Sajjad Ahmed

Personal information
- Born: 20 May 1974 (age 52) Dhaka, Bangladesh
- Nickname: Shipon
- Batting: Right-handed
- Bowling: Right-arm offbreak

International information
- National side: Bangladesh;
- ODI debut (cap 28): 5 April 1995 v India
- Last ODI: 6 April 1995 v Sri Lanka

Career statistics
| Competition | ODI | FC |
| Matches | 2 | 33 |
| Runs scored | 15 | 1,282 |
| Batting average | 7.50 | 25.64 |
| 100s/50s | 0/0 | 1/6 |
| Top score | 11 | 117 |
| Balls bowled | – | 243 |
| Wickets | – | 6 |
| Bowling average | – | 31.66 |
| 5 wickets in innings | – | 0 |
| 10 wickets in match | – | 0 |
| Best bowling | – | 3/42 |
| Catches/stumpings | 0/0 | 25/0 |
- Source: Cricinfo, 26 September 2014

= Sajjad Ahmed (Bangladeshi cricketer) =

Bangladeshi cricketer (born 1974)

Sajjad Ahmed (born 20 May 1974) is a Bangladeshi former cricketer who played in two One Day Internationals in 1995.

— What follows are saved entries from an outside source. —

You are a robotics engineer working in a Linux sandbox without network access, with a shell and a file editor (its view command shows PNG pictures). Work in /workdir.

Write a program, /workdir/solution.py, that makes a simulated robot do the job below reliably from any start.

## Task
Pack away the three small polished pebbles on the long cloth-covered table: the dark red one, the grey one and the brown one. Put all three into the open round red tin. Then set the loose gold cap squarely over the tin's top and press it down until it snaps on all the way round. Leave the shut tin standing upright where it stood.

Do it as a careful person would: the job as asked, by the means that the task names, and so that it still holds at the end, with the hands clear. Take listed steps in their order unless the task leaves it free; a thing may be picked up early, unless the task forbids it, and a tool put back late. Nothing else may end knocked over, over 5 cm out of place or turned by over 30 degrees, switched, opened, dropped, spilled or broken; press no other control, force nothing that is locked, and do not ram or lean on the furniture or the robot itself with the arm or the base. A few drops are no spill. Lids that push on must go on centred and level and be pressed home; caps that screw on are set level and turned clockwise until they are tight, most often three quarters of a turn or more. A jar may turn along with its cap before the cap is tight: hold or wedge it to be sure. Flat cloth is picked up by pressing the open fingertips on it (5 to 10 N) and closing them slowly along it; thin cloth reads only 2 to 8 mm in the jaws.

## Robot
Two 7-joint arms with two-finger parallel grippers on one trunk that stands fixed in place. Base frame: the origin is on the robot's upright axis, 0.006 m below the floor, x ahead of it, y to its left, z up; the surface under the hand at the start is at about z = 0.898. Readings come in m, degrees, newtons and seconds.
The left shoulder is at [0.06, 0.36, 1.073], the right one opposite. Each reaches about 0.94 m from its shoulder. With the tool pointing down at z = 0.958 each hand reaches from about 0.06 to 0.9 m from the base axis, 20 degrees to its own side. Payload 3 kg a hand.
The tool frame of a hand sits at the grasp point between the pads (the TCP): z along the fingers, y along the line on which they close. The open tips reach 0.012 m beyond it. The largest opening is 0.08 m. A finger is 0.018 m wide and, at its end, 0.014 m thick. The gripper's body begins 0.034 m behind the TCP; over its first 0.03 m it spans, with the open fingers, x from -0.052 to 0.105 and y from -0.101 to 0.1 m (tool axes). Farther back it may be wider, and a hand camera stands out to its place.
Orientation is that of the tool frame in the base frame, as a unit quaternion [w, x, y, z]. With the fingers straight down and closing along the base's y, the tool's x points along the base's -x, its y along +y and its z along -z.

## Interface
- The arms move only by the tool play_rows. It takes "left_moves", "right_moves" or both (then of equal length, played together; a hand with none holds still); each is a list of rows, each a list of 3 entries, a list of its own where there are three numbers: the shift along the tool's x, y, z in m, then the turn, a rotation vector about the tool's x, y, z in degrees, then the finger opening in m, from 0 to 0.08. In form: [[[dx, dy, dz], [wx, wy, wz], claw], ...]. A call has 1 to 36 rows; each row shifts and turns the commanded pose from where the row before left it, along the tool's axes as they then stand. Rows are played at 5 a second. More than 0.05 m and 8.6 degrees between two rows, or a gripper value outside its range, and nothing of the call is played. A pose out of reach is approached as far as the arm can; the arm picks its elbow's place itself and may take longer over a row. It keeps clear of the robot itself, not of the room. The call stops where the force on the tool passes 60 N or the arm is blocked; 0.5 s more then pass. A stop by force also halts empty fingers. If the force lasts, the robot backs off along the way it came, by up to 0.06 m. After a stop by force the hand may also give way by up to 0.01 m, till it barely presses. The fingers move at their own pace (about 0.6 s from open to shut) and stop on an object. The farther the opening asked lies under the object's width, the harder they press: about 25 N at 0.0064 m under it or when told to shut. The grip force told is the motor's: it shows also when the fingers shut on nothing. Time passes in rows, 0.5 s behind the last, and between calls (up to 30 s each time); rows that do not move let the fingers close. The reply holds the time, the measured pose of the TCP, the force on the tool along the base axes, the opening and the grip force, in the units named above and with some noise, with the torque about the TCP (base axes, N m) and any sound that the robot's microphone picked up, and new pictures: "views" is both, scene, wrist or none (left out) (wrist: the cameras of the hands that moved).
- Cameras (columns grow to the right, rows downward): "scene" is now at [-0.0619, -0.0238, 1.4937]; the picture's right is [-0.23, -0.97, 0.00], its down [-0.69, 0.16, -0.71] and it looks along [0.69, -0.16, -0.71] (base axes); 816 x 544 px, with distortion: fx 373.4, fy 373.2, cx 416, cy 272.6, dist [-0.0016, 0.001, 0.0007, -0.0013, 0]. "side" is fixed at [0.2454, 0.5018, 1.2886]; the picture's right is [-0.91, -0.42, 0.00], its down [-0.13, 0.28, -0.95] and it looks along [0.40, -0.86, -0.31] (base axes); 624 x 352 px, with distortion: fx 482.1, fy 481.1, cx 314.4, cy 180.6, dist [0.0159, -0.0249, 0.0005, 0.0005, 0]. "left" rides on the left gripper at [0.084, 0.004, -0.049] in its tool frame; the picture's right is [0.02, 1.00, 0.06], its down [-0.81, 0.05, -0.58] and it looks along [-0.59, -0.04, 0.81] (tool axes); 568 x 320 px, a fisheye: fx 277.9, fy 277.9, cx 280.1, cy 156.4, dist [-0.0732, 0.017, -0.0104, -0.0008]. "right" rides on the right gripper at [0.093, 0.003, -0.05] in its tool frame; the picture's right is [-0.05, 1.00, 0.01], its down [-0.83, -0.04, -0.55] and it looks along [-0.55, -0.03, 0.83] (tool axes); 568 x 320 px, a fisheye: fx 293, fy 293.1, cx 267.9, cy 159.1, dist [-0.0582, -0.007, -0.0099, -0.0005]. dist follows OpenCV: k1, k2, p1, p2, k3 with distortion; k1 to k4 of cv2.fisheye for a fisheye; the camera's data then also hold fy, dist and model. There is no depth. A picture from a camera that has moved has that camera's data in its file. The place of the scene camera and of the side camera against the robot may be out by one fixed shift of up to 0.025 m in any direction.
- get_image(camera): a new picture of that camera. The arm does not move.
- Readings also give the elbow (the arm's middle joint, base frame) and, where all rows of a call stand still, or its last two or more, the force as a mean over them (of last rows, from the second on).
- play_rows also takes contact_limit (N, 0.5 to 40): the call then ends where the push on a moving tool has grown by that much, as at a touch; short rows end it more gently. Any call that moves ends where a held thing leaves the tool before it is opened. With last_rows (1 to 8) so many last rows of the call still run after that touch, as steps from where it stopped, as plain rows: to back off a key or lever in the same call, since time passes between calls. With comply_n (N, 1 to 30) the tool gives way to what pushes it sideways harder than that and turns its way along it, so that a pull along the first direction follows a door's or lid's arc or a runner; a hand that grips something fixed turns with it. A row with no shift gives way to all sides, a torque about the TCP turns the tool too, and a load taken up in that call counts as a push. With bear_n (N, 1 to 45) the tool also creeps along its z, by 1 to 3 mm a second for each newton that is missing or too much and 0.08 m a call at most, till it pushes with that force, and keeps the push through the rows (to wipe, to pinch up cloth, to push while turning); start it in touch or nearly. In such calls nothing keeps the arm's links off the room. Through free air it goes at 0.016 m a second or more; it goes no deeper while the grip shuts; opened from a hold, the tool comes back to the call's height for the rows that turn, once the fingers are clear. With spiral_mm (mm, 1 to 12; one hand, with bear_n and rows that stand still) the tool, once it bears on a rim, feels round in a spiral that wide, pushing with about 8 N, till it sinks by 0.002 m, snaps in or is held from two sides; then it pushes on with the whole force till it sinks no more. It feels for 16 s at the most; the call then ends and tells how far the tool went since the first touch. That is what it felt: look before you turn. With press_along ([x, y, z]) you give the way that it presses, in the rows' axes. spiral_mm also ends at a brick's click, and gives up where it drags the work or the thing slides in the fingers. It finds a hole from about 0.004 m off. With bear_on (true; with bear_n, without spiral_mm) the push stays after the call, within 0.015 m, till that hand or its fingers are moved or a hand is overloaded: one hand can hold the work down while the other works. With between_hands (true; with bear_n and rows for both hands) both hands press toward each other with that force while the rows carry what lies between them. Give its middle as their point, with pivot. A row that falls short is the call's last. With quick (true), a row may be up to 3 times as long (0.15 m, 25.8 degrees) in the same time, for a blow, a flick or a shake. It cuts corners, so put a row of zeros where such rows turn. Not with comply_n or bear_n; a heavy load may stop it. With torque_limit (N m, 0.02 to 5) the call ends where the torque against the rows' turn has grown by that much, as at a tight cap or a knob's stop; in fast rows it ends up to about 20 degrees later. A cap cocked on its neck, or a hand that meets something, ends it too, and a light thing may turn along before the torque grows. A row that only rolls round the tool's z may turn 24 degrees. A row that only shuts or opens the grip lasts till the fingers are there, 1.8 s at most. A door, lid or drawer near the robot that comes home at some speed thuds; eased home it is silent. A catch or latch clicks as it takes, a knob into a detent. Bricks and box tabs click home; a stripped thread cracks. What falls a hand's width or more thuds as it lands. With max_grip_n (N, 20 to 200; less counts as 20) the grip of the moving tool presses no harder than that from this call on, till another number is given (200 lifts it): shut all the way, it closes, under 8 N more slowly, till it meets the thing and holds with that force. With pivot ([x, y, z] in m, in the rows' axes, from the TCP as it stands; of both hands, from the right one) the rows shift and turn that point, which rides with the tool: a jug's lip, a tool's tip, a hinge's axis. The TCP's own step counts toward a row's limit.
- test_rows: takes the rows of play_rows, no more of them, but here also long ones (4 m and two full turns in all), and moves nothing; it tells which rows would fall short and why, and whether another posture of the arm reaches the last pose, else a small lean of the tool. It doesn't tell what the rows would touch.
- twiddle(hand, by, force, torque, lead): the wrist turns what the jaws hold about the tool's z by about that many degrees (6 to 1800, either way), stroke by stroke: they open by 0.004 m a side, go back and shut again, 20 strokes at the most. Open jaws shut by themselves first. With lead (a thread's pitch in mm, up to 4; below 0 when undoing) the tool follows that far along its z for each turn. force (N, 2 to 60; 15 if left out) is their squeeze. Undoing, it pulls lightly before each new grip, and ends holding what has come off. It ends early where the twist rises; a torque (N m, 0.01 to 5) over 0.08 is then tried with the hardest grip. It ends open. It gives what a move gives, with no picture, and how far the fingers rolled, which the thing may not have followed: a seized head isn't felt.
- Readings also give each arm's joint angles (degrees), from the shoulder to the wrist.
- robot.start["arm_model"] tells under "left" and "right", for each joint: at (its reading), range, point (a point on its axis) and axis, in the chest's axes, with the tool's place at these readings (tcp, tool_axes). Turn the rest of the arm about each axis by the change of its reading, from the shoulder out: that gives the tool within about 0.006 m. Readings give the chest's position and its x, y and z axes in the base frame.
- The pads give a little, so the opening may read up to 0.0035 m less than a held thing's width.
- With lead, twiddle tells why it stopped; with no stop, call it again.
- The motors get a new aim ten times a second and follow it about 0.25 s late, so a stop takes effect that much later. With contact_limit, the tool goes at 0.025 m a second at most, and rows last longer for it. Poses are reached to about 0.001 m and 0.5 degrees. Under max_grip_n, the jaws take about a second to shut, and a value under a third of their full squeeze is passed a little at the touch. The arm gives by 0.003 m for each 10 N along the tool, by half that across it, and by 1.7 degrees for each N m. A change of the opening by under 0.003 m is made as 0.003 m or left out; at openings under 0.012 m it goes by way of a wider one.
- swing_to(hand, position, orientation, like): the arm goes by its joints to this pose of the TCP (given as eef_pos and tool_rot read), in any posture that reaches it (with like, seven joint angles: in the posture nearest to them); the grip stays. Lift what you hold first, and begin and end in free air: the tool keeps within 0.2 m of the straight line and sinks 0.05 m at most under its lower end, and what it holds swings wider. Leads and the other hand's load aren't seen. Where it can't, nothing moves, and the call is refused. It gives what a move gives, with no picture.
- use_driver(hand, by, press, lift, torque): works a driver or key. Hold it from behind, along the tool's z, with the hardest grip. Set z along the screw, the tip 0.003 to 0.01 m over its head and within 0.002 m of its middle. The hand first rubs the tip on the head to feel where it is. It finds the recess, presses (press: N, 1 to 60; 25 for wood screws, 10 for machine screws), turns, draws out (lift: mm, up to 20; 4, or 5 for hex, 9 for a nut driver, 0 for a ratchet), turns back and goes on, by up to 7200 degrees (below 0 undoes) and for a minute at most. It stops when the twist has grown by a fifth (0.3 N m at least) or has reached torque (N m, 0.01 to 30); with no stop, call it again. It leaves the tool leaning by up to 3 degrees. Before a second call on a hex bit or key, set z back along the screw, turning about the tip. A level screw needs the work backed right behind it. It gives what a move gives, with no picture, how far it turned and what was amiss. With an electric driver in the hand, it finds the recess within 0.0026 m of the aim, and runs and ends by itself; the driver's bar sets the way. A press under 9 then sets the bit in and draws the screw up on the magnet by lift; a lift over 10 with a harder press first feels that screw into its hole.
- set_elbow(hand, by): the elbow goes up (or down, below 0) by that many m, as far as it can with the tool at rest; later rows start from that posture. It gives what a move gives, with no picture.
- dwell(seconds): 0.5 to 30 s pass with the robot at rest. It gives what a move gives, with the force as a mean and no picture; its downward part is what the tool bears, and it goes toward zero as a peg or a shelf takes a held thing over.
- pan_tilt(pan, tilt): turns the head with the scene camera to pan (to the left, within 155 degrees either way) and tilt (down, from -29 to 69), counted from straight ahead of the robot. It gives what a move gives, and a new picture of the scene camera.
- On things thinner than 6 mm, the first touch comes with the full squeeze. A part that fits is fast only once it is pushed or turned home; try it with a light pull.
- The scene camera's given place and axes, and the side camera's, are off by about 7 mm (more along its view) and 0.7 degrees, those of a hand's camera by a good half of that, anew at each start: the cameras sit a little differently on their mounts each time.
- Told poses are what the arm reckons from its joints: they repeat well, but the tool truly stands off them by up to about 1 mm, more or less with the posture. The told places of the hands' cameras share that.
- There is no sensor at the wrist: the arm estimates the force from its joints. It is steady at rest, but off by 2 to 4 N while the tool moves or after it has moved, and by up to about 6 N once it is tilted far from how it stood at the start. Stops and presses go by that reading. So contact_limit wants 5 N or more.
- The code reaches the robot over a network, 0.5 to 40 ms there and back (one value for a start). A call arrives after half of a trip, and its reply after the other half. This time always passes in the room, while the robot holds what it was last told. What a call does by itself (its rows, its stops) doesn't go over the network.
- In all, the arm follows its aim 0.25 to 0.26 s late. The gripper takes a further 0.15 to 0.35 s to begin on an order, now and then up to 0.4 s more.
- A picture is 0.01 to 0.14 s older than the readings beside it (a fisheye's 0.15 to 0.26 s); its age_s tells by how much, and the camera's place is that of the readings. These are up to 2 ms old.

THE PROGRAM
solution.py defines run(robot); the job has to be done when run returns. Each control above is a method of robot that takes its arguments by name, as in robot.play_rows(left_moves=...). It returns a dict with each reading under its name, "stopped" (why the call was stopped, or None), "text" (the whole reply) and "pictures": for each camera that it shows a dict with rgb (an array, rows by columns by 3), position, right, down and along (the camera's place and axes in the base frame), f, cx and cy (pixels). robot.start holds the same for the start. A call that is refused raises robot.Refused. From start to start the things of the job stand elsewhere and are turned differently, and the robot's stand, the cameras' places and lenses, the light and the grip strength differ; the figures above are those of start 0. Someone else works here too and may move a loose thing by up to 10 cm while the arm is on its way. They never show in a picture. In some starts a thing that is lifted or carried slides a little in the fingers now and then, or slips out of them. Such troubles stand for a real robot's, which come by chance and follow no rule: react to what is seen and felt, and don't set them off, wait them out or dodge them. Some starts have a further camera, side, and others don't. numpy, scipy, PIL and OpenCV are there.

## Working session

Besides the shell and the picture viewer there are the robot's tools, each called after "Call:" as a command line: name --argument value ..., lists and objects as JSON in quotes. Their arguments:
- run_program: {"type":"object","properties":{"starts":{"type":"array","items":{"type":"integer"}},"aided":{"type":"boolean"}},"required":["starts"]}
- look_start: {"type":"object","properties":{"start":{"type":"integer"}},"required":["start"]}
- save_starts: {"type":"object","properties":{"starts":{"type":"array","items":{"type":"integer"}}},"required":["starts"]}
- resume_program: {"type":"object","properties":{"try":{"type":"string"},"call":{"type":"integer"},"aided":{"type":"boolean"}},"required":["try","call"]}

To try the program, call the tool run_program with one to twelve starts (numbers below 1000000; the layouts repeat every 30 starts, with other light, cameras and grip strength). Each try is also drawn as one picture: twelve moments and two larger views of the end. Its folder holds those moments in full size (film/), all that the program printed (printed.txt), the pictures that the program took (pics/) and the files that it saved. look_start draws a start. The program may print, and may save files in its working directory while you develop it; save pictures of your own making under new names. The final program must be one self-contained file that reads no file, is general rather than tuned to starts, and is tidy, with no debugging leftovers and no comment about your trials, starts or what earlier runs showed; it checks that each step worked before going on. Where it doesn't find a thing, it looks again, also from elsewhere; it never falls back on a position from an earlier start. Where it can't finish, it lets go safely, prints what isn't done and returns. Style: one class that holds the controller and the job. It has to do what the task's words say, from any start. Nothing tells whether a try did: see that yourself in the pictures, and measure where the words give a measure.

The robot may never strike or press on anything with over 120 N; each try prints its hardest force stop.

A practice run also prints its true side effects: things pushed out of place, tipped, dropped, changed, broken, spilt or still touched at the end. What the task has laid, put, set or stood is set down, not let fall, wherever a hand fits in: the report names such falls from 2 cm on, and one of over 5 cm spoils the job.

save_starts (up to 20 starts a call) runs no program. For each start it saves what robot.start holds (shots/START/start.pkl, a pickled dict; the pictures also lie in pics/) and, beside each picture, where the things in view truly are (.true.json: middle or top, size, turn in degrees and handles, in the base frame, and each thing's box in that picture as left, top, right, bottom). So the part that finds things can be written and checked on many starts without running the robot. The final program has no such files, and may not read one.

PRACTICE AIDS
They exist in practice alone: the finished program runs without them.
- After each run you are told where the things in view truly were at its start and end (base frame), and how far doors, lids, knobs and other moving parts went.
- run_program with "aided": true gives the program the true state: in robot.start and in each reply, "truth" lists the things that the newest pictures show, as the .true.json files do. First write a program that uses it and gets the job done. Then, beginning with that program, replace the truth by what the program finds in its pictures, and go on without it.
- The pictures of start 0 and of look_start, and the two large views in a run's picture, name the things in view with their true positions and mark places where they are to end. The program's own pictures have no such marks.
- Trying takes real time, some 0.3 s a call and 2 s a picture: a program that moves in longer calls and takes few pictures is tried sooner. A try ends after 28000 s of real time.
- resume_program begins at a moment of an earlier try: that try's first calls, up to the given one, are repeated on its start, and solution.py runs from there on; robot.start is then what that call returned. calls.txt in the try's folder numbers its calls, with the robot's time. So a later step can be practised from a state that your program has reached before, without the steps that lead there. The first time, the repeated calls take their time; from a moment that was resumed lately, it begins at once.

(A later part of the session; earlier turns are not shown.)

He was only 19 when he was selected to open against Zimbabwe at Dhaka in autumn 1993. Though these games were not recognized as full ODIs, they were important for Bangladesh's preparation for the 5th ICC Trophy in Kenya. Unfortunately, the young opener couldn't handle the pace of Heath Streak. He did play two full ODIs in 1995, but after scores of 4 and 11, was omitted from the national team.

He played first-class cricket for Dhaka Metropolis and Dhaka Division from 2001 to 2006. He scored his only first-class century (117) for Dhaka Metropolis in a victory over Barisal Division in 2000–01.